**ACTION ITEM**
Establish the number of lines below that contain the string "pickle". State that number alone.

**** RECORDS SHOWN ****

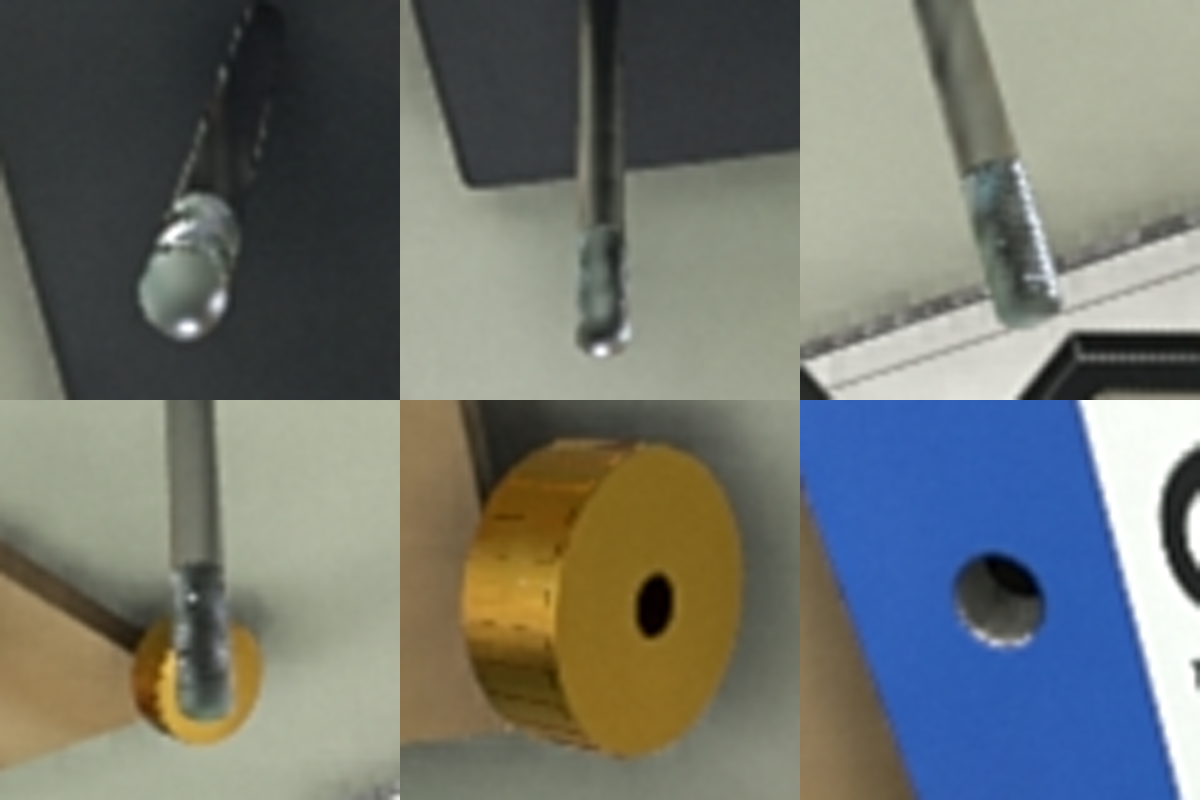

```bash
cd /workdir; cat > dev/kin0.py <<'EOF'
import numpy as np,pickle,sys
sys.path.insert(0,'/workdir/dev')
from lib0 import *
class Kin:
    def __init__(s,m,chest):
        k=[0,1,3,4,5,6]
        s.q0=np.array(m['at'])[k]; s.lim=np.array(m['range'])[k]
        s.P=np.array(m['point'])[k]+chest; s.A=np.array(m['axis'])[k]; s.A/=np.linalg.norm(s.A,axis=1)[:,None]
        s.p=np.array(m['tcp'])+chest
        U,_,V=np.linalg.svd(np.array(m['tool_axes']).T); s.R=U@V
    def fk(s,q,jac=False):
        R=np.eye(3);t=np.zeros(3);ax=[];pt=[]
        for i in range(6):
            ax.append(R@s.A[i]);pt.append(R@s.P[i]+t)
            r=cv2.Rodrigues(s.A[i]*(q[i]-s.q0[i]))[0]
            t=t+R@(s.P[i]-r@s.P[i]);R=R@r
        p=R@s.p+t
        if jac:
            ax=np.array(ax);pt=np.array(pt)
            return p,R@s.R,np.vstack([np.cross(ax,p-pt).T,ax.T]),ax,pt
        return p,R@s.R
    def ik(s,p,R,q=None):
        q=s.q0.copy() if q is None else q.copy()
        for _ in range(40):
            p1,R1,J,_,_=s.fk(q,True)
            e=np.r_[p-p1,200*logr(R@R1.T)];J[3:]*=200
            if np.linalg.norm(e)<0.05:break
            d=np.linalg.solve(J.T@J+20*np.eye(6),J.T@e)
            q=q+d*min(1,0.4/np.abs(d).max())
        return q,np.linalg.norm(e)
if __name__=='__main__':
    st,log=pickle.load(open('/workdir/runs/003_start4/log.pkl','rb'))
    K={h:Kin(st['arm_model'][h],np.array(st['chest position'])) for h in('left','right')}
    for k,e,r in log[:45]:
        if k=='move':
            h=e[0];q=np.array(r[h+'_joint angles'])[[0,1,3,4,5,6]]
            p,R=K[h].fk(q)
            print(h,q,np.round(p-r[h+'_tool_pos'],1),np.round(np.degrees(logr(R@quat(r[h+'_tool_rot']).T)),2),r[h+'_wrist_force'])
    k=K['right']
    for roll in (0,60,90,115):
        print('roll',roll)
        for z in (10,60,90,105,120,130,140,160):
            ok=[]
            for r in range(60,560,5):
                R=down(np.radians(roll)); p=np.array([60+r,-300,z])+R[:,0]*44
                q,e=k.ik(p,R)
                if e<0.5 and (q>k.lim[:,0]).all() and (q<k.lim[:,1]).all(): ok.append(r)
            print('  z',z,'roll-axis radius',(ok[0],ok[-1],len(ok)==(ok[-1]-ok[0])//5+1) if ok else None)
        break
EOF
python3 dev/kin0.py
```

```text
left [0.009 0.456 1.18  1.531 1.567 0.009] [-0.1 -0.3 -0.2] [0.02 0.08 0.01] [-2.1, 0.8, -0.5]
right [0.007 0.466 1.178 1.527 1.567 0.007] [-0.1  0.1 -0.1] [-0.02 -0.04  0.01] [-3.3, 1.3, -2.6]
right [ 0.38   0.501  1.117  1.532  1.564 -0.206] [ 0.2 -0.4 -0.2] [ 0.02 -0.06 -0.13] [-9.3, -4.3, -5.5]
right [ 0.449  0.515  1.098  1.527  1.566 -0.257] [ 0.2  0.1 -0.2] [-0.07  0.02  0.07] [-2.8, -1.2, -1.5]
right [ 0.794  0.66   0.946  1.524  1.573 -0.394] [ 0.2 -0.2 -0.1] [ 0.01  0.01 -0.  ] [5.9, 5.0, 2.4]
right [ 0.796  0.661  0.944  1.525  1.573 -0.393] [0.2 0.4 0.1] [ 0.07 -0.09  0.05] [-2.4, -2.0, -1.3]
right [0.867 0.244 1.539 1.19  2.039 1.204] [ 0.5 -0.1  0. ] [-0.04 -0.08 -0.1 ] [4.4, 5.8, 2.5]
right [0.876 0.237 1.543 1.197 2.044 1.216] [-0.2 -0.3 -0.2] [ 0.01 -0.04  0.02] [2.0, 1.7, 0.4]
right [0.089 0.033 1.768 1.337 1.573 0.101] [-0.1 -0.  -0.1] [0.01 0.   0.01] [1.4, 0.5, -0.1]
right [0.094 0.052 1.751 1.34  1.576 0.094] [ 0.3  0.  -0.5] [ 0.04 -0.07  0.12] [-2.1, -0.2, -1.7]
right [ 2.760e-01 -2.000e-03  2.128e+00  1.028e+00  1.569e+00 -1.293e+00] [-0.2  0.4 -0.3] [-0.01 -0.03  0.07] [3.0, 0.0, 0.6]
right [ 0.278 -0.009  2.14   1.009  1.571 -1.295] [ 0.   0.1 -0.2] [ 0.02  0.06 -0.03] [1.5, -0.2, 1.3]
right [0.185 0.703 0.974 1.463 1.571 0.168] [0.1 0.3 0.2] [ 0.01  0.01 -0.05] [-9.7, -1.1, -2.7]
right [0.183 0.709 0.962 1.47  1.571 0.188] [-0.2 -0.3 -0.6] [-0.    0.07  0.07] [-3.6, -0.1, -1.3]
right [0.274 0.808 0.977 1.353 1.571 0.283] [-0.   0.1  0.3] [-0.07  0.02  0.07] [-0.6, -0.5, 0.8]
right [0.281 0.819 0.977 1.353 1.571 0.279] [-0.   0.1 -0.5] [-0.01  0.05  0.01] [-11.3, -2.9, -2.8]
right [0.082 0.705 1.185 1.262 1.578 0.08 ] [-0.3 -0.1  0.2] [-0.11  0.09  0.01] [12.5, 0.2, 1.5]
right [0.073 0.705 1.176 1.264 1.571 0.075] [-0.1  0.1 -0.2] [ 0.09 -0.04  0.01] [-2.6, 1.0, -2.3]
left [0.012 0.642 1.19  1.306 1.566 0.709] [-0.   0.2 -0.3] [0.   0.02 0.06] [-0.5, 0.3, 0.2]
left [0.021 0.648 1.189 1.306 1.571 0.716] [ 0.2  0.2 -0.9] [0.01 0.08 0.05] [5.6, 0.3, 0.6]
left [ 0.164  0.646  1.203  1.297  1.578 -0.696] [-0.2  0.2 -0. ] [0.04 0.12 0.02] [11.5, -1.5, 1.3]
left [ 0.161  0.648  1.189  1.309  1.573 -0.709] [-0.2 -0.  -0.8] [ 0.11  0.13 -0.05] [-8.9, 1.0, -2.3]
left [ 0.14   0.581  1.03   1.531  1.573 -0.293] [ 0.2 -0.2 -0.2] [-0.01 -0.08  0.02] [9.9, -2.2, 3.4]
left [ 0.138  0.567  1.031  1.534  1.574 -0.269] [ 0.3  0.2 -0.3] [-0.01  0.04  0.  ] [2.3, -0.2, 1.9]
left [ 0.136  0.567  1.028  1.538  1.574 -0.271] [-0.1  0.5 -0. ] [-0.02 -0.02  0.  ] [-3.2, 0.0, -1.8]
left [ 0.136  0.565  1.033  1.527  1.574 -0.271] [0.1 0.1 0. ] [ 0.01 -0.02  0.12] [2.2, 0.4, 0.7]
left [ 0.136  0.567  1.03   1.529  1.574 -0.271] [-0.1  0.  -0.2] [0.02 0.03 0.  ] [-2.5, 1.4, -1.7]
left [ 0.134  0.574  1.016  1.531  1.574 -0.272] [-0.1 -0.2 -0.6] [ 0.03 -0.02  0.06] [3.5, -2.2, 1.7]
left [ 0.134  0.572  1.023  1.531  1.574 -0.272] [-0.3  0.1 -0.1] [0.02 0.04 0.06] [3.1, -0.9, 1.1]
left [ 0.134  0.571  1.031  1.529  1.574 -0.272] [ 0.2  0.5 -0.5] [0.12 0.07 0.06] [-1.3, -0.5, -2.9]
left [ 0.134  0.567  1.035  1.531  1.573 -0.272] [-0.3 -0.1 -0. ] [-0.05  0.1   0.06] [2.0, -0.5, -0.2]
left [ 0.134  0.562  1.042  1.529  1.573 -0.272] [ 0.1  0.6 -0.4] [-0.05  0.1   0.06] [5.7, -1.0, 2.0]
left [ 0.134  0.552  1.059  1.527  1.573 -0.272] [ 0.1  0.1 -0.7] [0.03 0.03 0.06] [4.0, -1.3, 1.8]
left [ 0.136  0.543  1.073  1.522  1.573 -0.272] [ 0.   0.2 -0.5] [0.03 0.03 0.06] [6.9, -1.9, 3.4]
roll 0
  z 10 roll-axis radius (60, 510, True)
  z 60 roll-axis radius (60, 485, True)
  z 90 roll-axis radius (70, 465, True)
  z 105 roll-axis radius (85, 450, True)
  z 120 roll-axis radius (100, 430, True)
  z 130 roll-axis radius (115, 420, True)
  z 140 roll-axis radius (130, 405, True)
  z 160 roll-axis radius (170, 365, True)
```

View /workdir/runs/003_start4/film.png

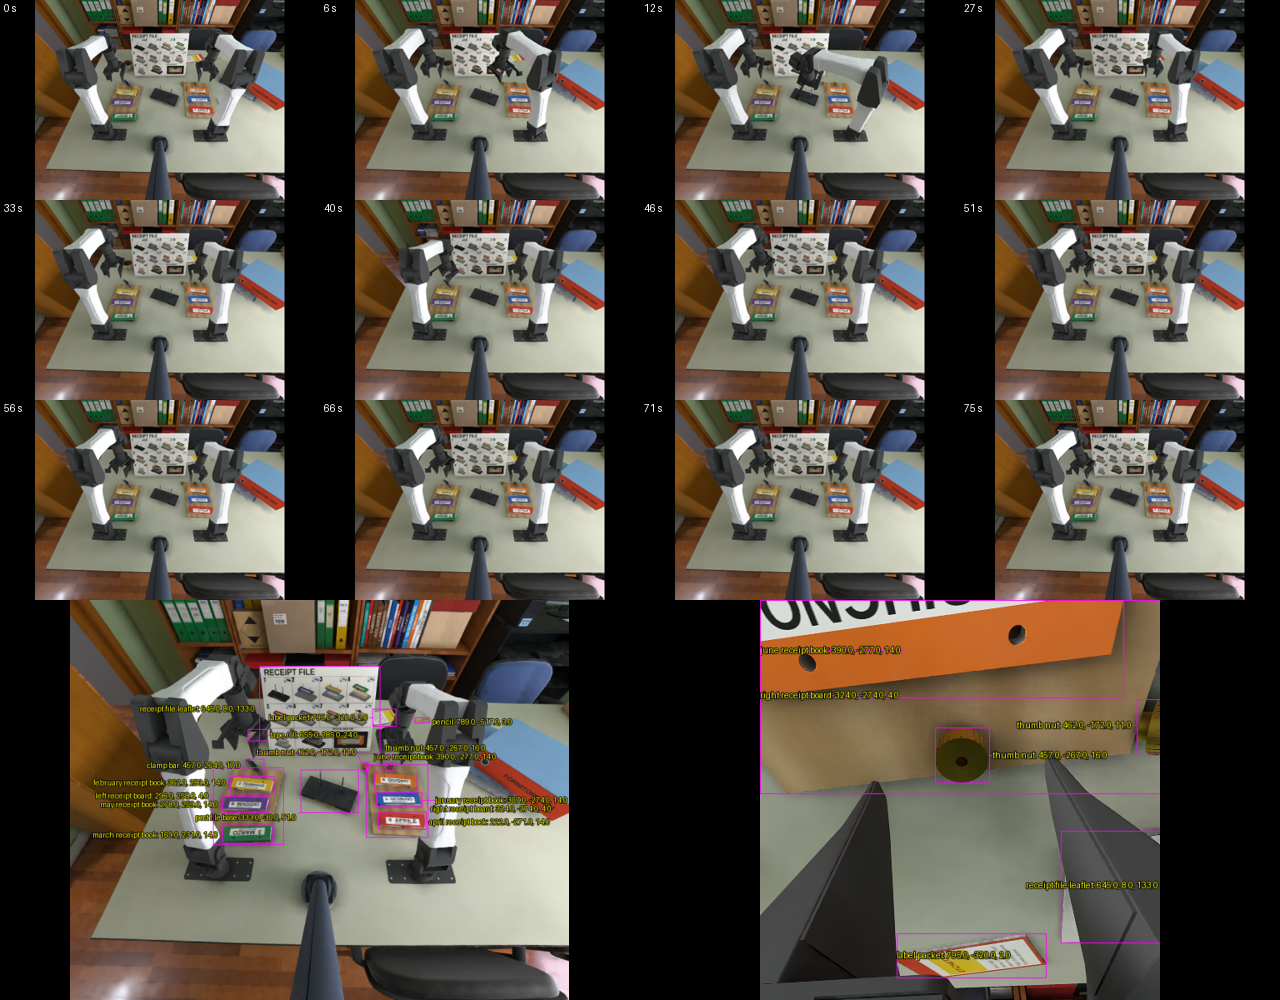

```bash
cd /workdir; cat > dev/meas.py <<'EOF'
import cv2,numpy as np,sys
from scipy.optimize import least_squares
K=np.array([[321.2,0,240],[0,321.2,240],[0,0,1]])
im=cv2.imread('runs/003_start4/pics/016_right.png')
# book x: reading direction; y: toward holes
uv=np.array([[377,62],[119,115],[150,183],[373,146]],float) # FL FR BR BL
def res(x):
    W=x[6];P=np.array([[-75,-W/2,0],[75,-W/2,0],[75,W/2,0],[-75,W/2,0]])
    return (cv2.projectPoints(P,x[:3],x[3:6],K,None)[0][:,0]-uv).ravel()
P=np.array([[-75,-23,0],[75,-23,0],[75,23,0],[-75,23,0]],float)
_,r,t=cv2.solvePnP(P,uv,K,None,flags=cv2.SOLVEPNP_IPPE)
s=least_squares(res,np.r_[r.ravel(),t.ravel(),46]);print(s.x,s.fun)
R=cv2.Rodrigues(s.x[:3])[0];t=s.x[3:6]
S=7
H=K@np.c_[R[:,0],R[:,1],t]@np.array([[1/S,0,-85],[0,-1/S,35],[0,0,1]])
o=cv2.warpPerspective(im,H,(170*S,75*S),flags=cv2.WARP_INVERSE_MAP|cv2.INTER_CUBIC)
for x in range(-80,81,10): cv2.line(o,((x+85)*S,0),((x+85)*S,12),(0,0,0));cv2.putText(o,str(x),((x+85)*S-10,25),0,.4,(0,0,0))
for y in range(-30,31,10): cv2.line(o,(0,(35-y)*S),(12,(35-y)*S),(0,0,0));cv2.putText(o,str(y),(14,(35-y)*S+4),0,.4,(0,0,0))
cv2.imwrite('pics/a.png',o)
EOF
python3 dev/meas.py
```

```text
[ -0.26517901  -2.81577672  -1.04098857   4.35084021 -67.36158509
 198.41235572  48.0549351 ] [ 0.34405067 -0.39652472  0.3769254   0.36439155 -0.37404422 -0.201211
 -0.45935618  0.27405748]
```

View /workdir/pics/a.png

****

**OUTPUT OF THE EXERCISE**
2